American motorcycle racer

Tim Ferry II (born March 18, 1975) is an American former professional motocross and supercross racer. He competed in the AMA Supercross Championships and AMA Motocross Championships for 18 seasons from 1992 to 2009, finishing in the top five in the season standings a total of 10 times. Ferry was a four-time member of the U.S. Motocross des Nations team.

==Motocross racing career==
Ferry began his amateur career with the Kawasaki factory racing team in the late 1980s and early 1990s. He turned professional in 1992 and won his first 125cc national championship race riding for Suzuki at the 1995 Highpoint Raceway National held in Mt. Morris, Pennsylvania. In 1997, he won the AMA 125 East supercross championship riding for Suzuki.
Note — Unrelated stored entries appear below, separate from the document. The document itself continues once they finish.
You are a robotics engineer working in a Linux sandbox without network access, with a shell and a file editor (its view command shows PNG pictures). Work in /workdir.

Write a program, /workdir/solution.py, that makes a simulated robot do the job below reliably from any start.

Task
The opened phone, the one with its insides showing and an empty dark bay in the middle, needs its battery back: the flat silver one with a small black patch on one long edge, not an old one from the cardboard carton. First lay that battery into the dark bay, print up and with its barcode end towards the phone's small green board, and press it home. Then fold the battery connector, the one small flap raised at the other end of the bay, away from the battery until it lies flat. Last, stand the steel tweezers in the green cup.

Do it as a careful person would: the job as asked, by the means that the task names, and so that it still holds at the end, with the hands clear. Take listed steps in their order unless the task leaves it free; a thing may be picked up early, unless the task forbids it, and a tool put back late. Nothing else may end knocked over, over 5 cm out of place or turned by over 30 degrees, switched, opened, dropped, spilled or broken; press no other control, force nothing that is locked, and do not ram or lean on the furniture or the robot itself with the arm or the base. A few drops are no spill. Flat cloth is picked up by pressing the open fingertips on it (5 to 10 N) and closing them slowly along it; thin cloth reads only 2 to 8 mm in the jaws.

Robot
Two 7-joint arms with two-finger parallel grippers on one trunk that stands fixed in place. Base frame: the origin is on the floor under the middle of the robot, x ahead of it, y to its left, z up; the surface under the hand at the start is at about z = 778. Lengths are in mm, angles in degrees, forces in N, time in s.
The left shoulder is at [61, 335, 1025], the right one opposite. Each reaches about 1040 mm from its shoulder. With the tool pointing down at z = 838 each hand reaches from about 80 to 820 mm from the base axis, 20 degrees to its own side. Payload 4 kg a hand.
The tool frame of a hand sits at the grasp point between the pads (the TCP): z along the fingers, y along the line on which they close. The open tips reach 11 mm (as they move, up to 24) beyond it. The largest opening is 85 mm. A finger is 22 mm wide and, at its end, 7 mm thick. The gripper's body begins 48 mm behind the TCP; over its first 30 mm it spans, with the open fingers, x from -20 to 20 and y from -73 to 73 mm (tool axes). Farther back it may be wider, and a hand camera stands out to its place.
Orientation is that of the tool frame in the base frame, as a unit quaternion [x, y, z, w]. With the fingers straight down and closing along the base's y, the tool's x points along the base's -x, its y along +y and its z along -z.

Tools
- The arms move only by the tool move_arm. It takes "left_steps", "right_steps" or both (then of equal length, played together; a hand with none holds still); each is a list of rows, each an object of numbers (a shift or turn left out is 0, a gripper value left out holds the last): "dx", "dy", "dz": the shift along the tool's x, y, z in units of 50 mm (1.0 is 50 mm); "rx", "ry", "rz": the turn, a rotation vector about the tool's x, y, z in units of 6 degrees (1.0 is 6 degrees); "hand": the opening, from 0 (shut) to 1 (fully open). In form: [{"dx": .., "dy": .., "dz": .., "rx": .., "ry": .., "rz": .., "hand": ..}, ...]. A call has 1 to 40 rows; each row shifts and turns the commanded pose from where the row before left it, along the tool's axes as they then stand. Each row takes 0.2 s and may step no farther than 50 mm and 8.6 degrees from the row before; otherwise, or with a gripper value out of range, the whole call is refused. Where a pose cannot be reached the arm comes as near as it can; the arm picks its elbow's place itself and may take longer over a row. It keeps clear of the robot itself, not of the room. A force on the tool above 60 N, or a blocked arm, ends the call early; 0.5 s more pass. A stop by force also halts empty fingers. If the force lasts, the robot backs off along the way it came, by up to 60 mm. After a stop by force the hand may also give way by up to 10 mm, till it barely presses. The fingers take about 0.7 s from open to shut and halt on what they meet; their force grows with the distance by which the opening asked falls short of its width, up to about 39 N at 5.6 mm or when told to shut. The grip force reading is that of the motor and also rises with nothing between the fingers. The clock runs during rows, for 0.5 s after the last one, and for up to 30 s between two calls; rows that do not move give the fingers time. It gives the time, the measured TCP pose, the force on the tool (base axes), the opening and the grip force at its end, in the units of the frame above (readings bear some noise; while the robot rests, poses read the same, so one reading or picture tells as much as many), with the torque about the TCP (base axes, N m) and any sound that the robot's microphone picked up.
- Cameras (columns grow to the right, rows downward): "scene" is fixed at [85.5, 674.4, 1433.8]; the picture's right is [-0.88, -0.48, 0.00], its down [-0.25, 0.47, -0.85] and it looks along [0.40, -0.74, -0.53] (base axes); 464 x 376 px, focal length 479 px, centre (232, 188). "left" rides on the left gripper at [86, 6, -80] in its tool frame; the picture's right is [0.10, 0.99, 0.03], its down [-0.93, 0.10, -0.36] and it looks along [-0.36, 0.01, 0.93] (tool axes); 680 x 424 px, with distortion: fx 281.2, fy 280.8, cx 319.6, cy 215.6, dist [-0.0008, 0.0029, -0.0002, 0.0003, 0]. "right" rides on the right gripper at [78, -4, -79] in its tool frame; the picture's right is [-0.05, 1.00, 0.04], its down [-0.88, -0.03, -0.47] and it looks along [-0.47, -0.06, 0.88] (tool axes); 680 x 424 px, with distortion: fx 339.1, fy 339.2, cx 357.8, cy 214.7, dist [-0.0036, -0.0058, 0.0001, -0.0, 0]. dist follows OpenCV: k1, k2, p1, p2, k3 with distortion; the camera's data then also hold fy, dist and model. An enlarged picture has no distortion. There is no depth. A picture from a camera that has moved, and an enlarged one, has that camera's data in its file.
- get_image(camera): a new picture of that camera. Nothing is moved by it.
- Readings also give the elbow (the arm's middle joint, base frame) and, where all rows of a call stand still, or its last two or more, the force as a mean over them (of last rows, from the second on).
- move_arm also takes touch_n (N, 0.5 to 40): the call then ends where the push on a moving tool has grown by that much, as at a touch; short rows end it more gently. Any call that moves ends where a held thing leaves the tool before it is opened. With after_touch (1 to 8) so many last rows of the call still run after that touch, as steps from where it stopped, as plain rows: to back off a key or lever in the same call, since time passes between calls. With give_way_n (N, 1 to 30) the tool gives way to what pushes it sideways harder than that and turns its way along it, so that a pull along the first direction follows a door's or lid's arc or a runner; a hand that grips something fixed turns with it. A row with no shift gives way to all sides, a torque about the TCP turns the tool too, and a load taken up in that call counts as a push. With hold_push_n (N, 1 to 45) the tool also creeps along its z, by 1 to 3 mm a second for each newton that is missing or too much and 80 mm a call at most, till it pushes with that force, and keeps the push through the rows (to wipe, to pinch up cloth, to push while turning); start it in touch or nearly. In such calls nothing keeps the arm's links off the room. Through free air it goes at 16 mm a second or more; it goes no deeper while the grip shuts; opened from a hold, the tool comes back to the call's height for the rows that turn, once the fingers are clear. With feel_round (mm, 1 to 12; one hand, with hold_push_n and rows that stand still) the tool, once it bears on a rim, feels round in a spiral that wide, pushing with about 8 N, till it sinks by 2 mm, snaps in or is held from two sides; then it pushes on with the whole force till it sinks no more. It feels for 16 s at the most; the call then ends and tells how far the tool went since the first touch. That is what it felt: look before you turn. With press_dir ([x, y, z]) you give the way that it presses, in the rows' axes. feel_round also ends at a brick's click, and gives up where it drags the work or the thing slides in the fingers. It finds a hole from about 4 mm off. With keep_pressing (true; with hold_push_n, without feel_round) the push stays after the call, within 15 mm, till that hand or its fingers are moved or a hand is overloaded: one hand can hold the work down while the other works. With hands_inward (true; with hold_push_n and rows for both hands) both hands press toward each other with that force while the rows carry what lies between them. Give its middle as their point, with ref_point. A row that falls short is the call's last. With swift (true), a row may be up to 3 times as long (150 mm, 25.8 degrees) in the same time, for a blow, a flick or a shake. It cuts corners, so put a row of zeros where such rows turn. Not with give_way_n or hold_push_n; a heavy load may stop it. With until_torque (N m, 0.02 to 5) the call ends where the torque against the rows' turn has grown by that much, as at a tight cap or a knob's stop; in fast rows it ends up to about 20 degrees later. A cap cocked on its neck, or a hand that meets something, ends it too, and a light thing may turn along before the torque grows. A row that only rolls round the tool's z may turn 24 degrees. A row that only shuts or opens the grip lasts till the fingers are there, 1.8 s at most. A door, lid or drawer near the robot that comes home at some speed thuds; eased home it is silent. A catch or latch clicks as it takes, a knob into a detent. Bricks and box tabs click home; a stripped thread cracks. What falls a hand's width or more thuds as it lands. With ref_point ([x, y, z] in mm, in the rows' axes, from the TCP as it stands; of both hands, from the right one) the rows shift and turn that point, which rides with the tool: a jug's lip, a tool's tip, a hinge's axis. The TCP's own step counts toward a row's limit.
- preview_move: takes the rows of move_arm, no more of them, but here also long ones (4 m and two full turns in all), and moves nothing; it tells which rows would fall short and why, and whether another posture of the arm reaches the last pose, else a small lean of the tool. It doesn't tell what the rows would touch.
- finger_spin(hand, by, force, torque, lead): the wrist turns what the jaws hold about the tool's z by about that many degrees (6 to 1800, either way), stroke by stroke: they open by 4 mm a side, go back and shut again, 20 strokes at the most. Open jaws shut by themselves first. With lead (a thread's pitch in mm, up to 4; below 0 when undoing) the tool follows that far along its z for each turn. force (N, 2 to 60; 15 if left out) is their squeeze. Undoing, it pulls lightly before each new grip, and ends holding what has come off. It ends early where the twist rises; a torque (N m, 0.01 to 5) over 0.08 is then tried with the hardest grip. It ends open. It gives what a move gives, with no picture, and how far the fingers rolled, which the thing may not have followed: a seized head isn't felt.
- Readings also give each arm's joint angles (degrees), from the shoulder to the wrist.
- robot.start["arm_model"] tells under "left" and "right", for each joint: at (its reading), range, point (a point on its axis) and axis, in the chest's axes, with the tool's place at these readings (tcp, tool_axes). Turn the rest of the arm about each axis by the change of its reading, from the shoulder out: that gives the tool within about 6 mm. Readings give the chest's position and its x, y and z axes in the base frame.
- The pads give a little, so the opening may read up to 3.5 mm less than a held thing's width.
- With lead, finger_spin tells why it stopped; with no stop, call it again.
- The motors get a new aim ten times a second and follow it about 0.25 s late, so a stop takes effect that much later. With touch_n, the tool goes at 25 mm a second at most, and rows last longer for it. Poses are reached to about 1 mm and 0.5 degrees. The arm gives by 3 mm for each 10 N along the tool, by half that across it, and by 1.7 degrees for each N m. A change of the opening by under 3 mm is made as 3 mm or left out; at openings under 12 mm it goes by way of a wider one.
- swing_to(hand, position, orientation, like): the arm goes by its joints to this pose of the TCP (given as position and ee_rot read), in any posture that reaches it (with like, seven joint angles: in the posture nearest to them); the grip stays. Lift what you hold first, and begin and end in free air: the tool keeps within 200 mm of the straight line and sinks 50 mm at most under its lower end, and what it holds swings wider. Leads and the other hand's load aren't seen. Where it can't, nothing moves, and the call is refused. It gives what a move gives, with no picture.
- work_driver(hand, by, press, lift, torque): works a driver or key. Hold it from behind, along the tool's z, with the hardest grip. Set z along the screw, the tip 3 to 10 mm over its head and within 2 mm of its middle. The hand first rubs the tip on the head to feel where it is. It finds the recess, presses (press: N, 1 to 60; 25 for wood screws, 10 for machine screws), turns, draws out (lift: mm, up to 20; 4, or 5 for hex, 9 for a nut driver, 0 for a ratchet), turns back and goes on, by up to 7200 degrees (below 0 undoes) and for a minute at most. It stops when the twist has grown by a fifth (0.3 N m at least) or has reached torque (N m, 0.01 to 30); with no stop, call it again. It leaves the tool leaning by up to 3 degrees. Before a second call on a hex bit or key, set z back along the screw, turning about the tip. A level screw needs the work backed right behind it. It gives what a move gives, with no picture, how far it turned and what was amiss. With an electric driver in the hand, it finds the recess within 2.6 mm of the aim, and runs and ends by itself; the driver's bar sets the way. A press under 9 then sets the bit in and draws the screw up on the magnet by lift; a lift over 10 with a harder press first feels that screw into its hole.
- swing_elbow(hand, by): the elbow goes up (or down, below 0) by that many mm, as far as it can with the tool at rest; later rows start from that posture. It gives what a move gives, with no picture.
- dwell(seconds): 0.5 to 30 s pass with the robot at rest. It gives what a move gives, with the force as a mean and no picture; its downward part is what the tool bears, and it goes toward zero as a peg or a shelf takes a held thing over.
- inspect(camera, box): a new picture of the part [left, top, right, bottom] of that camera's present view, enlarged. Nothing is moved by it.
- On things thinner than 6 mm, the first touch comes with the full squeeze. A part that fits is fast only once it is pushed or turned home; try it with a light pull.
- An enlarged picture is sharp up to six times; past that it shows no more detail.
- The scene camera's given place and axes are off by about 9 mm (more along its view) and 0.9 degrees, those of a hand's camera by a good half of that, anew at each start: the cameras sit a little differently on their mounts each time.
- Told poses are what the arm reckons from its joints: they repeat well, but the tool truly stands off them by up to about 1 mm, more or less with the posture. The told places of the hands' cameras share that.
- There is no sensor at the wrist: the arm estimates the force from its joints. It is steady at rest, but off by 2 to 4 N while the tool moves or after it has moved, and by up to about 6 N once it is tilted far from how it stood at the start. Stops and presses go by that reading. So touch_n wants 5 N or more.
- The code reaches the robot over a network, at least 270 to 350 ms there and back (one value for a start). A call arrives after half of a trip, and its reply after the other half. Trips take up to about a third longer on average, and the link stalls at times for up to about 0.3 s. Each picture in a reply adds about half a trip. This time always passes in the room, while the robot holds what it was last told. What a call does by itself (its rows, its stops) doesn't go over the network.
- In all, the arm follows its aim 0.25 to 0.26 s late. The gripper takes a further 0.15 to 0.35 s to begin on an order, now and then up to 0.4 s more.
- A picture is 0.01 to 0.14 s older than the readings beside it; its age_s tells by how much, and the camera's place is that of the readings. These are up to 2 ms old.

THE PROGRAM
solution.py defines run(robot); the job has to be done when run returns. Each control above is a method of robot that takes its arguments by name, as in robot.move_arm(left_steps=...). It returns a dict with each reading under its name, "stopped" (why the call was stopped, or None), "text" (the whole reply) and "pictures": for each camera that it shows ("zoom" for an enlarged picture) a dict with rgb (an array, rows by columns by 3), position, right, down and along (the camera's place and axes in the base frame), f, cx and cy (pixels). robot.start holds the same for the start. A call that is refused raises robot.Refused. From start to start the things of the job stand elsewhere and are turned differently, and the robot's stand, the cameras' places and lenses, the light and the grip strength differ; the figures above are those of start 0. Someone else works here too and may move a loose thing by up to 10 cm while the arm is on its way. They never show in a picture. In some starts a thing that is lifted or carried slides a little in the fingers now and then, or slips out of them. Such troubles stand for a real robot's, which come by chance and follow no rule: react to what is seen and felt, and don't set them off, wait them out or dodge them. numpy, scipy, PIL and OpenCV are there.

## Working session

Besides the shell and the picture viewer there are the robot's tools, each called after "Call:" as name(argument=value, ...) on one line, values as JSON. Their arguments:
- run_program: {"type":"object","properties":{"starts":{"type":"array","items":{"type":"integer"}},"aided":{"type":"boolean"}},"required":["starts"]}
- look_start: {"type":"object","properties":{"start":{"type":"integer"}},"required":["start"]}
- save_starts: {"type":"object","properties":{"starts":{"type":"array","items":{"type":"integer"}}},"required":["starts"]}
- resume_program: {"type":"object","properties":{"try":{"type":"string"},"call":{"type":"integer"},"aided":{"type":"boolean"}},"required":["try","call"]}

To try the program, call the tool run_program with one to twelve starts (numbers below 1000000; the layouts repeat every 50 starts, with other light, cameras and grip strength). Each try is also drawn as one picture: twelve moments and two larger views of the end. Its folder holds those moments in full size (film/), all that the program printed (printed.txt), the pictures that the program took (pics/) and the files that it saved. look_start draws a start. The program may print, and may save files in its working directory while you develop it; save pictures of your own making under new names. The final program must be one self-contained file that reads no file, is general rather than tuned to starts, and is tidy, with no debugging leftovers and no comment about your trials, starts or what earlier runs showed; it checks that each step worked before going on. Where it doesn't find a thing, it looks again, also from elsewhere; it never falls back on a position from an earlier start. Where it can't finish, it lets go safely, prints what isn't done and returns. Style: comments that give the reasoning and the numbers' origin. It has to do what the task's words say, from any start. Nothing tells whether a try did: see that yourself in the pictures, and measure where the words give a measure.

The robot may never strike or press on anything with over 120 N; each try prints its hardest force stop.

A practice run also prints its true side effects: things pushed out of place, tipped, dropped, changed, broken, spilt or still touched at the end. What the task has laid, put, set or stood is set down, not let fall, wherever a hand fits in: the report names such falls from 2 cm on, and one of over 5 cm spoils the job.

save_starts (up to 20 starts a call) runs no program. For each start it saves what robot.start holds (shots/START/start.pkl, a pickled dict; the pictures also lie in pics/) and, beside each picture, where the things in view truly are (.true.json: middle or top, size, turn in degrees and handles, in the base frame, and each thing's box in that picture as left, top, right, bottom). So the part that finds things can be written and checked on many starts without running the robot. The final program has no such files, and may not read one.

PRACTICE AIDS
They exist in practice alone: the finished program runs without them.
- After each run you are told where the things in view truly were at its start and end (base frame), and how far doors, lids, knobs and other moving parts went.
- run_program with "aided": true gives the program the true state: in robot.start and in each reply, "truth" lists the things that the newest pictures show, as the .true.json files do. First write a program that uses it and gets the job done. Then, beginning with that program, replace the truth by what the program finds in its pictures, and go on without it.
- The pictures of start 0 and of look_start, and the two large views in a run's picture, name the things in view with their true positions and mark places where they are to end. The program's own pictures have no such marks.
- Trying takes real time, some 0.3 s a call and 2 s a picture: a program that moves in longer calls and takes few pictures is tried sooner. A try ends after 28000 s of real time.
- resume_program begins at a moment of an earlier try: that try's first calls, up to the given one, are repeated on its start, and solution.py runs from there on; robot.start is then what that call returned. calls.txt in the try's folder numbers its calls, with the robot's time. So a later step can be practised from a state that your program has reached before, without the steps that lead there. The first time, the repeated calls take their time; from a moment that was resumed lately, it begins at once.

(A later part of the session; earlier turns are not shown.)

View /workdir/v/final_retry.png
Ferry moved up to the 250cc class the following year and started riding for Yamaha with the world class mechanic Steve Matthes by his side. In 2001 he started riding on a 426cc four-stroke. He won his first 250 cc Motocross race that same year. In 2007, Ferry won the 450cc Washougal National race and was leading the championship but, faded towards the end of the season and placed fourth in the final standings. He represented the United States at the 2007 Motocross des Nations alongside teammates Ricky Carmichael and Ryan Villopoto as the Americans won the event. Ferry placed second to James Stewart Jr. in the 2008 AMA MX national championship for 450cc motorcycles. He was chosen once again to represent the United States at the 2008 Motocross des Nations, where he and his teammates Stewart and Villopoto repeated as winners of the event. Ferry retired after the 2009 season.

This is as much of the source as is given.